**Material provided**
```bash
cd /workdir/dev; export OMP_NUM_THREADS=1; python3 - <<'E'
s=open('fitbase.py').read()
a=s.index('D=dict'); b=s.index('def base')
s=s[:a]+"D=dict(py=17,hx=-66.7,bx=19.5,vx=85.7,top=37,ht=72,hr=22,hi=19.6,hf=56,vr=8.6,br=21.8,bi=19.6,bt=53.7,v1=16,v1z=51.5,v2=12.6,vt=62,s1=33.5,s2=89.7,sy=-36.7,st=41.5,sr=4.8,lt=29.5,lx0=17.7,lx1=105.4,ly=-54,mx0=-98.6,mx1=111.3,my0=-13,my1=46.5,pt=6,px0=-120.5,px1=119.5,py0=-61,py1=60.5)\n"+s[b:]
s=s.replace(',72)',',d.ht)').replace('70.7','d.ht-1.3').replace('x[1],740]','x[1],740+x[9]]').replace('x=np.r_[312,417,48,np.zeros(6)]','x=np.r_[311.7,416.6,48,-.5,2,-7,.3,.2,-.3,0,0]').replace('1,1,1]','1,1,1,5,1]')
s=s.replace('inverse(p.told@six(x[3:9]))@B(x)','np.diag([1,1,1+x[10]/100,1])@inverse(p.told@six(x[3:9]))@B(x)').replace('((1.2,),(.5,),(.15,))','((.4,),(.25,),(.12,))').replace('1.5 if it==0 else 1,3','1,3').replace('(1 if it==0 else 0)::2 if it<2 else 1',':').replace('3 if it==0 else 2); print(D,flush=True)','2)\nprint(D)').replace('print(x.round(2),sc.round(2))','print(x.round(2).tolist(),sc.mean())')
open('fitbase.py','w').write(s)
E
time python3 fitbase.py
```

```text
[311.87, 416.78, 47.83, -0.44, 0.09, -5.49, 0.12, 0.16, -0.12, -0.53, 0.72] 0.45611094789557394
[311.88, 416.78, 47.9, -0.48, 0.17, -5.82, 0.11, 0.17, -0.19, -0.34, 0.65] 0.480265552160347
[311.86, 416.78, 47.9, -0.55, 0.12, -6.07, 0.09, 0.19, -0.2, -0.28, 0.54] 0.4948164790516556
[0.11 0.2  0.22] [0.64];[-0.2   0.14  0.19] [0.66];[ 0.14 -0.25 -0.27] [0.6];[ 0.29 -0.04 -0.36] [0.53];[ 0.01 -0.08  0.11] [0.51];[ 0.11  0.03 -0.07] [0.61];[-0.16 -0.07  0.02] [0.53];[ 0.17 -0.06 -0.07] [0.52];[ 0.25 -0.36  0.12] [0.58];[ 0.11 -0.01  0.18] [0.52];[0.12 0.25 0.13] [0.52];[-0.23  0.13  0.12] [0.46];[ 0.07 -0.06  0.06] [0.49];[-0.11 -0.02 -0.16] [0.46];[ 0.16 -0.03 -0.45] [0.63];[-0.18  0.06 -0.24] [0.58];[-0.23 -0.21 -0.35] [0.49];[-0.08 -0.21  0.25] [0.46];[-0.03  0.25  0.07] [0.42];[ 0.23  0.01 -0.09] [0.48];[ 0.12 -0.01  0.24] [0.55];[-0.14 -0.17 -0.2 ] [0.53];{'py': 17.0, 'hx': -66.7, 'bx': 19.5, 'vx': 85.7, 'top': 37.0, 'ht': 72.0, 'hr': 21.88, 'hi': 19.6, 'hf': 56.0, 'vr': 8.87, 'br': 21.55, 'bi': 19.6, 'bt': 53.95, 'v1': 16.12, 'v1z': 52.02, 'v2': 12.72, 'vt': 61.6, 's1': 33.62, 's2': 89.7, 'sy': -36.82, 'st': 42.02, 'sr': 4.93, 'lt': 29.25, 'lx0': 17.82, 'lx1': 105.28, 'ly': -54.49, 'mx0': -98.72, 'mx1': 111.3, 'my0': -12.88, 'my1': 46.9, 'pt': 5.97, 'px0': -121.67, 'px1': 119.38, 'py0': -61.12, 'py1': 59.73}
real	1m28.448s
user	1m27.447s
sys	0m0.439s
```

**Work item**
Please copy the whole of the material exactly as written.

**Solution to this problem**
```bash
cd /workdir/dev; export OMP_NUM_THREADS=1; python3 - <<'E'
s=open('fitbase.py').read()
a=s.index('D=dict'); b=s.index('def base')
s=s[:a]+"D=dict(py=17,hx=-66.7,bx=19.5,vx=85.7,top=37,ht=72,hr=22,hi=19.6,hf=56,vr=8.6,br=21.8,bi=19.6,bt=53.7,v1=16,v1z=51.5,v2=12.6,vt=62,s1=33.5,s2=89.7,sy=-36.7,st=41.5,sr=4.8,lt=29.5,lx0=17.7,lx1=105.4,ly=-54,mx0=-98.6,mx1=111.3,my0=-13,my1=46.5,pt=6,px0=-120.5,px1=119.5,py0=-61,py1=60.5)\n"+s[b:]
s=s.replace(',72)',',d.ht)').replace('70.7','d.ht-1.3').replace('x[1],740]','x[1],740+x[9]]').replace('x=np.r_[312,417,48,np.zeros(6)]','x=np.r_[311.7,416.6,48,-.5,2,-7,.3,.2,-.3,0,0]').replace('1,1,1]','1,1,1,5,1]')
s=s.replace('inverse(p.told@six(x[3:9]))@B(x)','np.diag([1,1,1+x[10]/100,1])@inverse(p.told@six(x[3:9]))@B(x)').replace('((1.2,),(.5,),(.15,))','((.4,),(.25,),(.12,))').replace('1.5 if it==0 else 1,3','1,3').replace('(1 if it==0 else 0)::2 if it<2 else 1',':').replace('3 if it==0 else 2); print(D,flush=True)','2)\nprint(D)').replace('print(x.round(2),sc.round(2))','print(x.round(2).tolist(),sc.mean())')
open('fitbase.py','w').write(s)
E
time python3 fitbase.py
```

```text
[311.87, 416.78, 47.83, -0.44, 0.09, -5.49, 0.12, 0.16, -0.12, -0.53, 0.72] 0.45611094789557394
[311.88, 416.78, 47.9, -0.48, 0.17, -5.82, 0.11, 0.17, -0.19, -0.34, 0.65] 0.480265552160347
[311.86, 416.78, 47.9, -0.55, 0.12, -6.07, 0.09, 0.19, -0.2, -0.28, 0.54] 0.4948164790516556
[0.11 0.2  0.22] [0.64];[-0.2   0.14  0.19] [0.66];[ 0.14 -0.25 -0.27] [0.6];[ 0.29 -0.04 -0.36] [0.53];[ 0.01 -0.08  0.11] [0.51];[ 0.11  0.03 -0.07] [0.61];[-0.16 -0.07  0.02] [0.53];[ 0.17 -0.06 -0.07] [0.52];[ 0.25 -0.36  0.12] [0.58];[ 0.11 -0.01  0.18] [0.52];[0.12 0.25 0.13] [0.52];[-0.23  0.13  0.12] [0.46];[ 0.07 -0.06  0.06] [0.49];[-0.11 -0.02 -0.16] [0.46];[ 0.16 -0.03 -0.45] [0.63];[-0.18  0.06 -0.24] [0.58];[-0.23 -0.21 -0.35] [0.49];[-0.08 -0.21  0.25] [0.46];[-0.03  0.25  0.07] [0.42];[ 0.23  0.01 -0.09] [0.48];[ 0.12 -0.01  0.24] [0.55];[-0.14 -0.17 -0.2 ] [0.53];{'py': 17.0, 'hx': -66.7, 'bx': 19.5, 'vx': 85.7, 'top': 37.0, 'ht': 72.0, 'hr': 21.88, 'hi': 19.6, 'hf': 56.0, 'vr': 8.87, 'br': 21.55, 'bi': 19.6, 'bt': 53.95, 'v1': 16.12, 'v1z': 52.02, 'v2': 12.72, 'vt': 61.6, 's1': 33.62, 's2': 89.7, 'sy': -36.82, 'st': 42.02, 'sr': 4.93, 'lt': 29.25, 'lx0': 17.82, 'lx1': 105.28, 'ly': -54.49, 'mx0': -98.72, 'mx1': 111.3, 'my0': -12.88, 'my1': 46.9, 'pt': 5.97, 'px0': -121.67, 'px1': 119.38, 'py0': -61.12, 'py1': 59.73}
real	1m28.448s
user	1m27.447s
sys	0m0.439s
```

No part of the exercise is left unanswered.